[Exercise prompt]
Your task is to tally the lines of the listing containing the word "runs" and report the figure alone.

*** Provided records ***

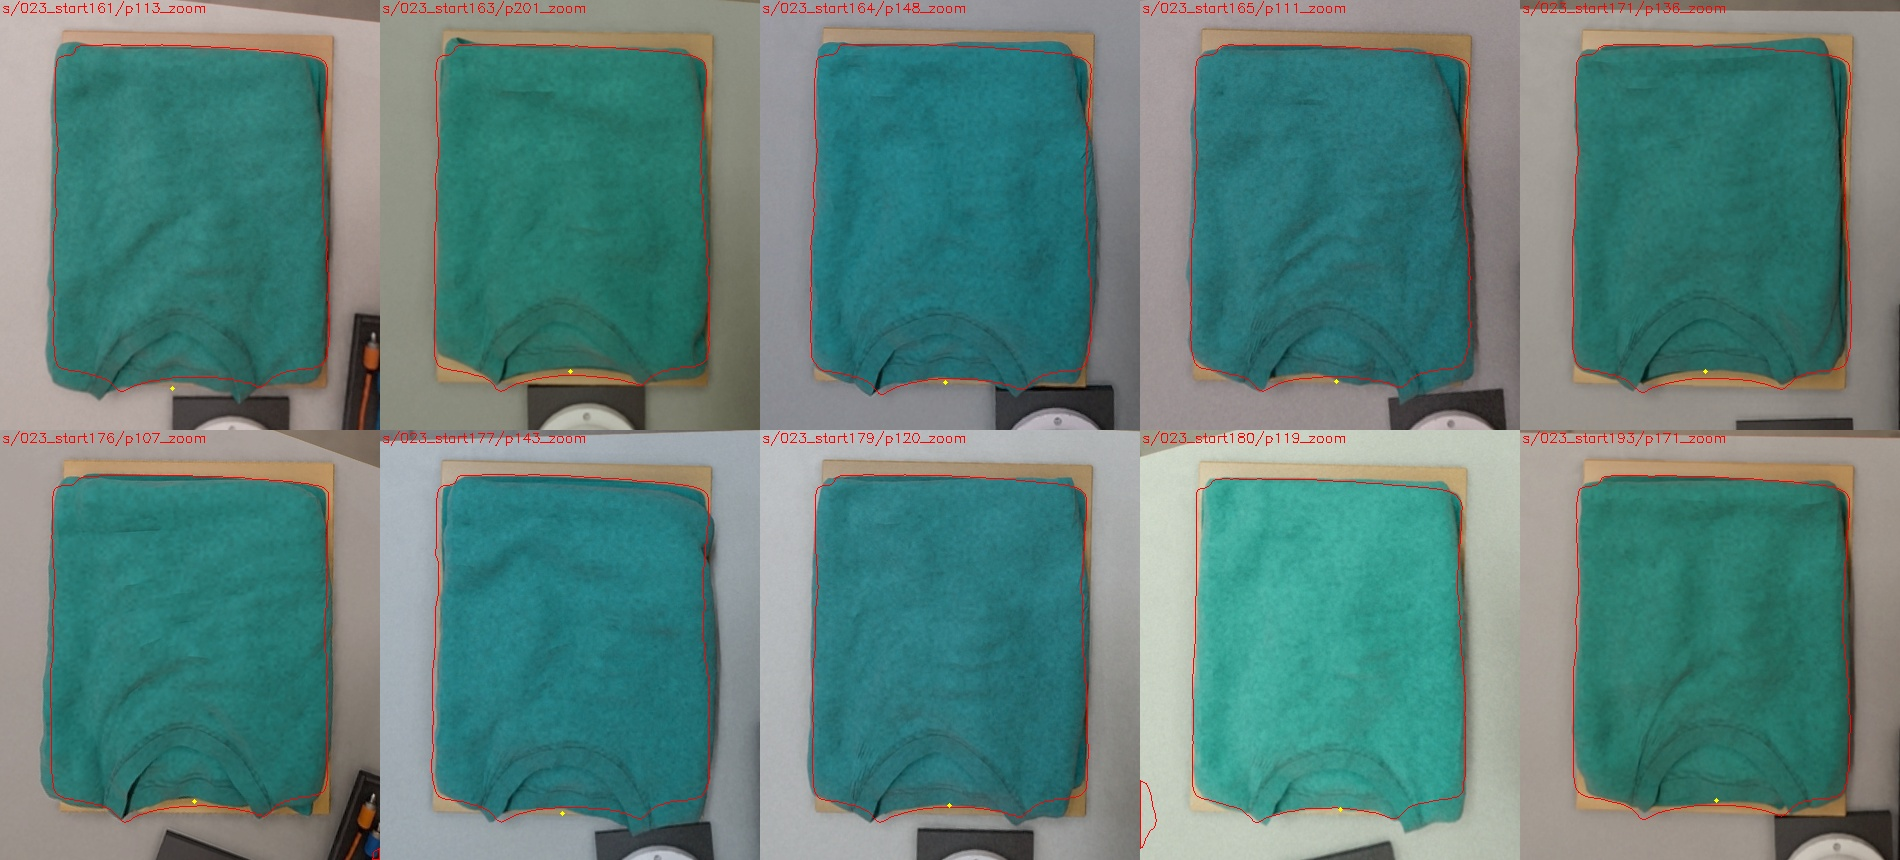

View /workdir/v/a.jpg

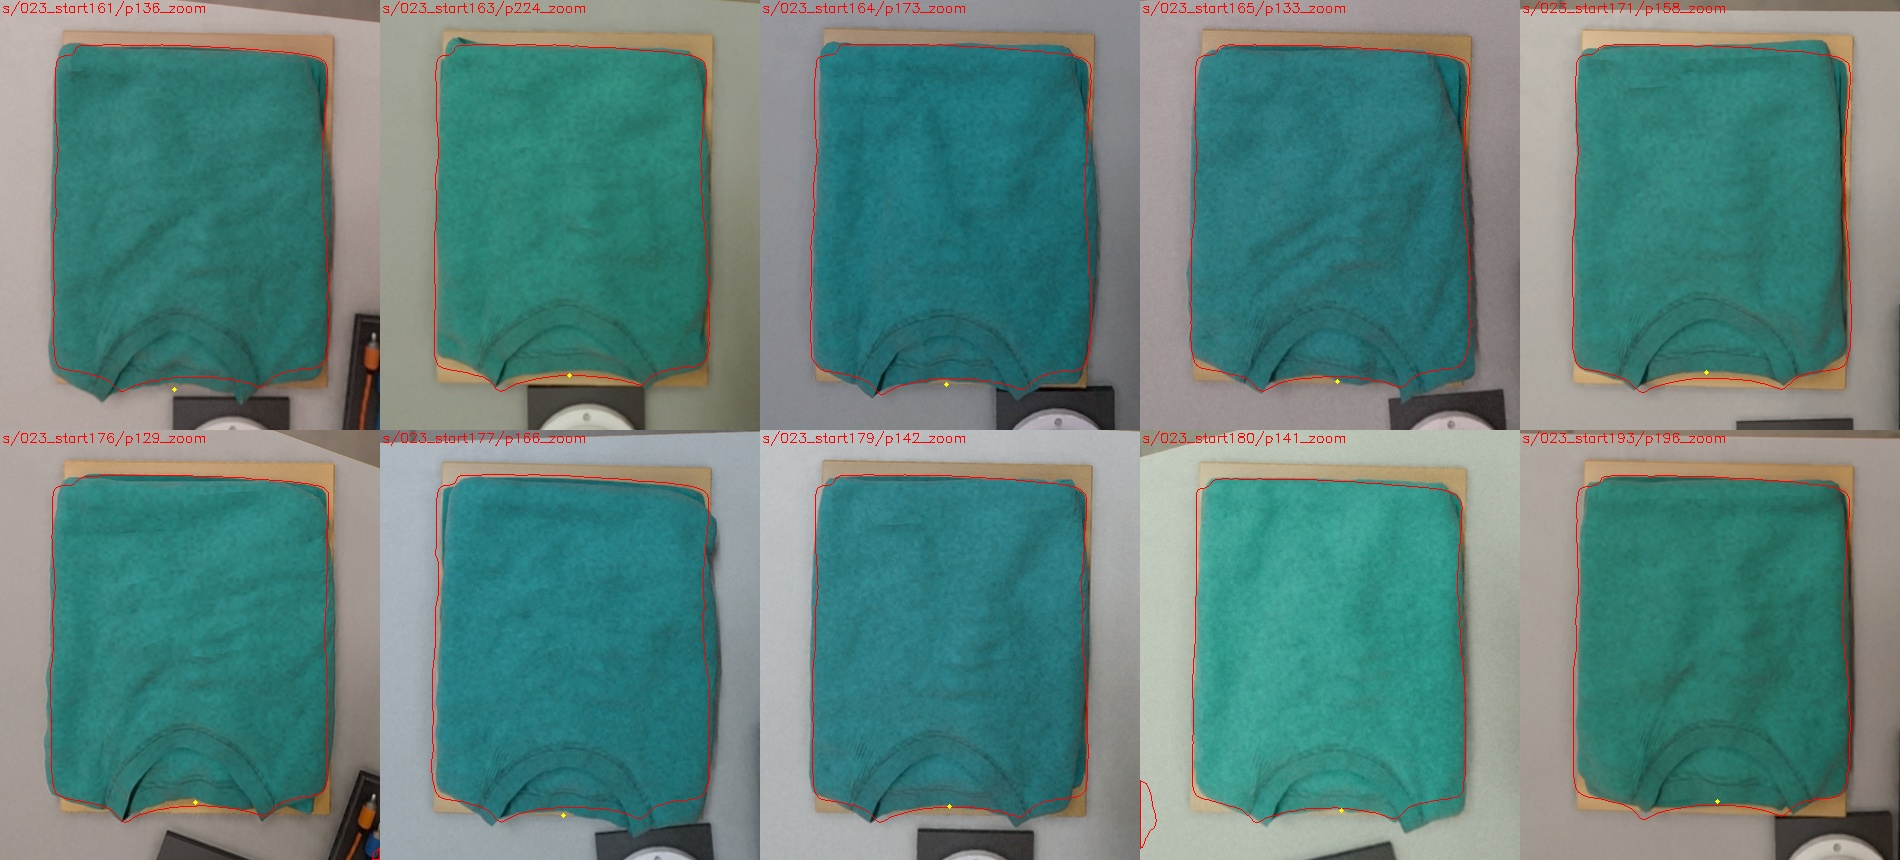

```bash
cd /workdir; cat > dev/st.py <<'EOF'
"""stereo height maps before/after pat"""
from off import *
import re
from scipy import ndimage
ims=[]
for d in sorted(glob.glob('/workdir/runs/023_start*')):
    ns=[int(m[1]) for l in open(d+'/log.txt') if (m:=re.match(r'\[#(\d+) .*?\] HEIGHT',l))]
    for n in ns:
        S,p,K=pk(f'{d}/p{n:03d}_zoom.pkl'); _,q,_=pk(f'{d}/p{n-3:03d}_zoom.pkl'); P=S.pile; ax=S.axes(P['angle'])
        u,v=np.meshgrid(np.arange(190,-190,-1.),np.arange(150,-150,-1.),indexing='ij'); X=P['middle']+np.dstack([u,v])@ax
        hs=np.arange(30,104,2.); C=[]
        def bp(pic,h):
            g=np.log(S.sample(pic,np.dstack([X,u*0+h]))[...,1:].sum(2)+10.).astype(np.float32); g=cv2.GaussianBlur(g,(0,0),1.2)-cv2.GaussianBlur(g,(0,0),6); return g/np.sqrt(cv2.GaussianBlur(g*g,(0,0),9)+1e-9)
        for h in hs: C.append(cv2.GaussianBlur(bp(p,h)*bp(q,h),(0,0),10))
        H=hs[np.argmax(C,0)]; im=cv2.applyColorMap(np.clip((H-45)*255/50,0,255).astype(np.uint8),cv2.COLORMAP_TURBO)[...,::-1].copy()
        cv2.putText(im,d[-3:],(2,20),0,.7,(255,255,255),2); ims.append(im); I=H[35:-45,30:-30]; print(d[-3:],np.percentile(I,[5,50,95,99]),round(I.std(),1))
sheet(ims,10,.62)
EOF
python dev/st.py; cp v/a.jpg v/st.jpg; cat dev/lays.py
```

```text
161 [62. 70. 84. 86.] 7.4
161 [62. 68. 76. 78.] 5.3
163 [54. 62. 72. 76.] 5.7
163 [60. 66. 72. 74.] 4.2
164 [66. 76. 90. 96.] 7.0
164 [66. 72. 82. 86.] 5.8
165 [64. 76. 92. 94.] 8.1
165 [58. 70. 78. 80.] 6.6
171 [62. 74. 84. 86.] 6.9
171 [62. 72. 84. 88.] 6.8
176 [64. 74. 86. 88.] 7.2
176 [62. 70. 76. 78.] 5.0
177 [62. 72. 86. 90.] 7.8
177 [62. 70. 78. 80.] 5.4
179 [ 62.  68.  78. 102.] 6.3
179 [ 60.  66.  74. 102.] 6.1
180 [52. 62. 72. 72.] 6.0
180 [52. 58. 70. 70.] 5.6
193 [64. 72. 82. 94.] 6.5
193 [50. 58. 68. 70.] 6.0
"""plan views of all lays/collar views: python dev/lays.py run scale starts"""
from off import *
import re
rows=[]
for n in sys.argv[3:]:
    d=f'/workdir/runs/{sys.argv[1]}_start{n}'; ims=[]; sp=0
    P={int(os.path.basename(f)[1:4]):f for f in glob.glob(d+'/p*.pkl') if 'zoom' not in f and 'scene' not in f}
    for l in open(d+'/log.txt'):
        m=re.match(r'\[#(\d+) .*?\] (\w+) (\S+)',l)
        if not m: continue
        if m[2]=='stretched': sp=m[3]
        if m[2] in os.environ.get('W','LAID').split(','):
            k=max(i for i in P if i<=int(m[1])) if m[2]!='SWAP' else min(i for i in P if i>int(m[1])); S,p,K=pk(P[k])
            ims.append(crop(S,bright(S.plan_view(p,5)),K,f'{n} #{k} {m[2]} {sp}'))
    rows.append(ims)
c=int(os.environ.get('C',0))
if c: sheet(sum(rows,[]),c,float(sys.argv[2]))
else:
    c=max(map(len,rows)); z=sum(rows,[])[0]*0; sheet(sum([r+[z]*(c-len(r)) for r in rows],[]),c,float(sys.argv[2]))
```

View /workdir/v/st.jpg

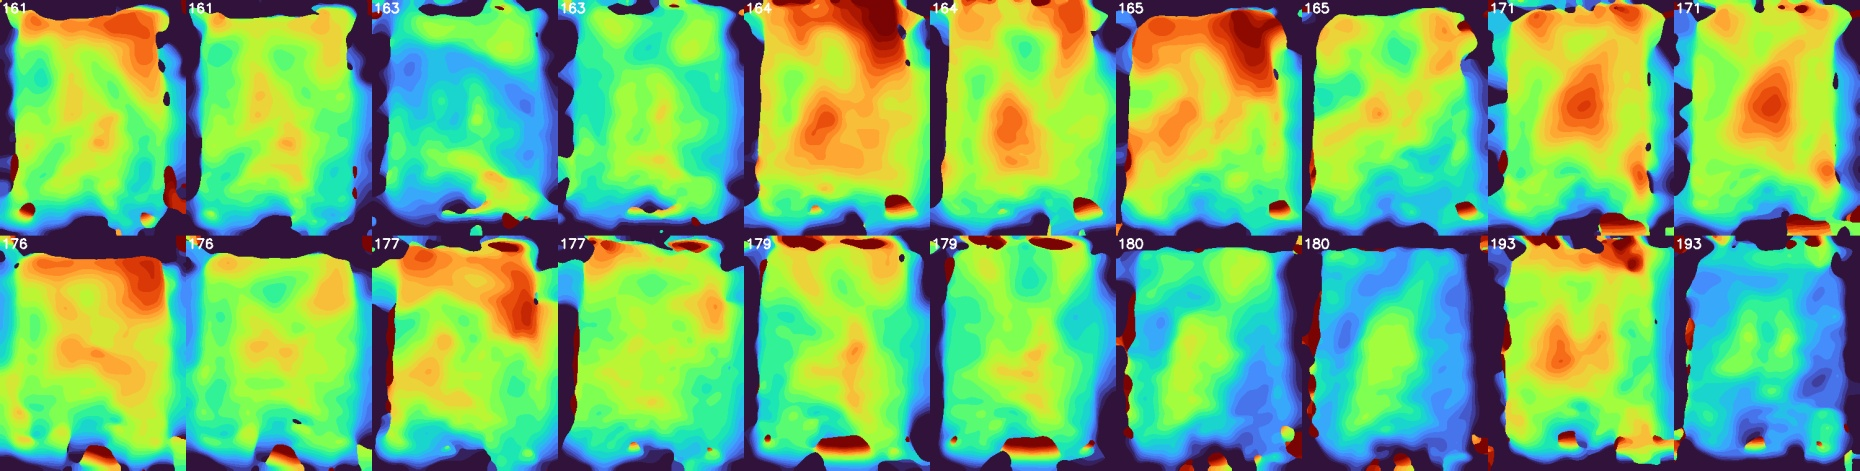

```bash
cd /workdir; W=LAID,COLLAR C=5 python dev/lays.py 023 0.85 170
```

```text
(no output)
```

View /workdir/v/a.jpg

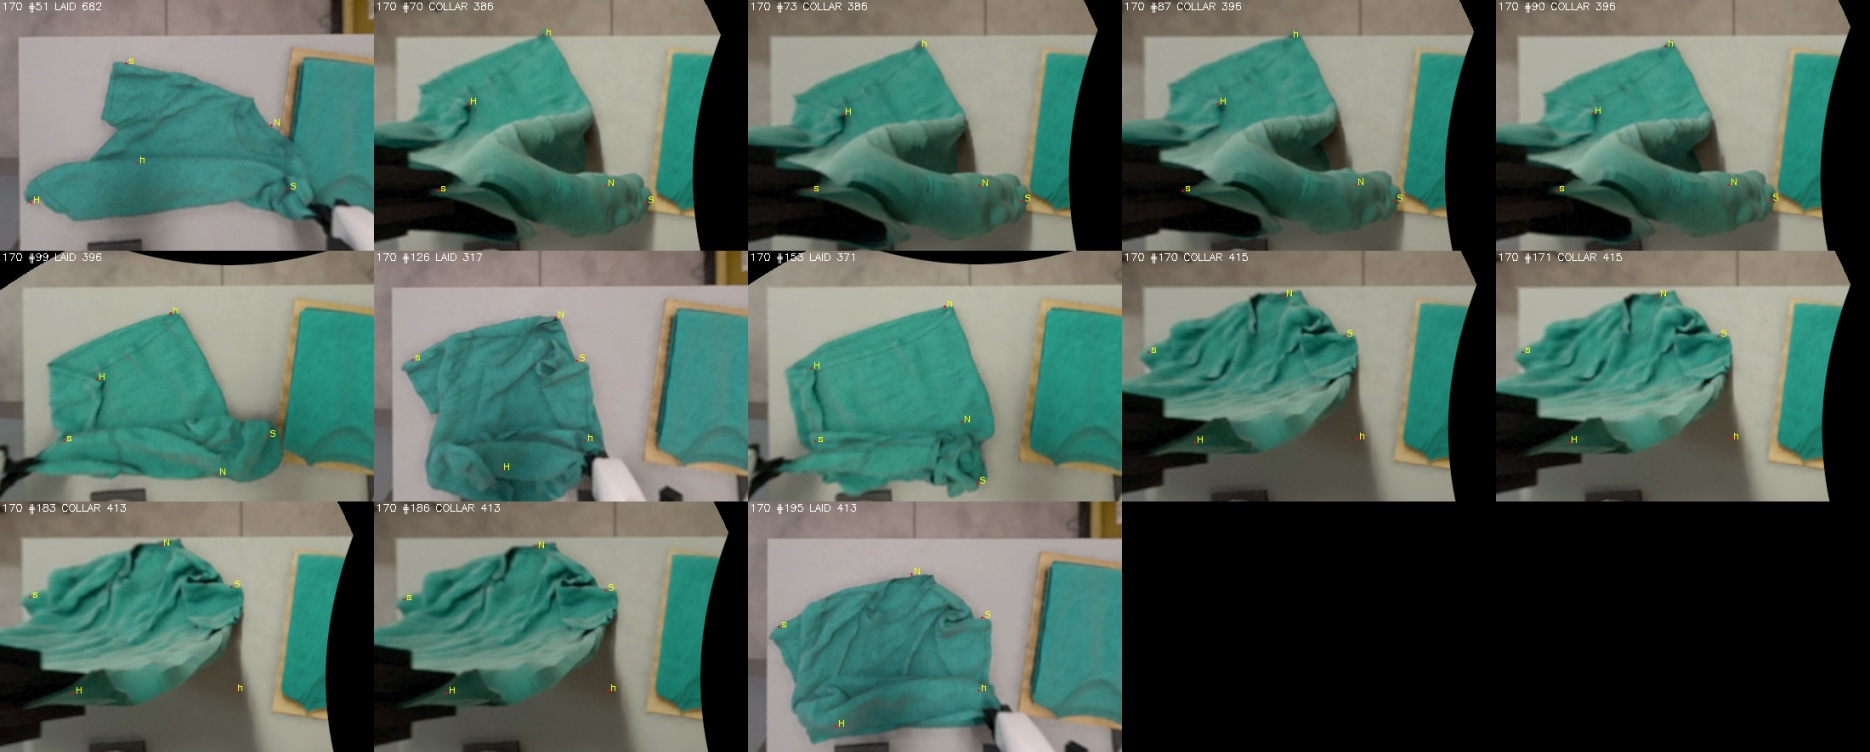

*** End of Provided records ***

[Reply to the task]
2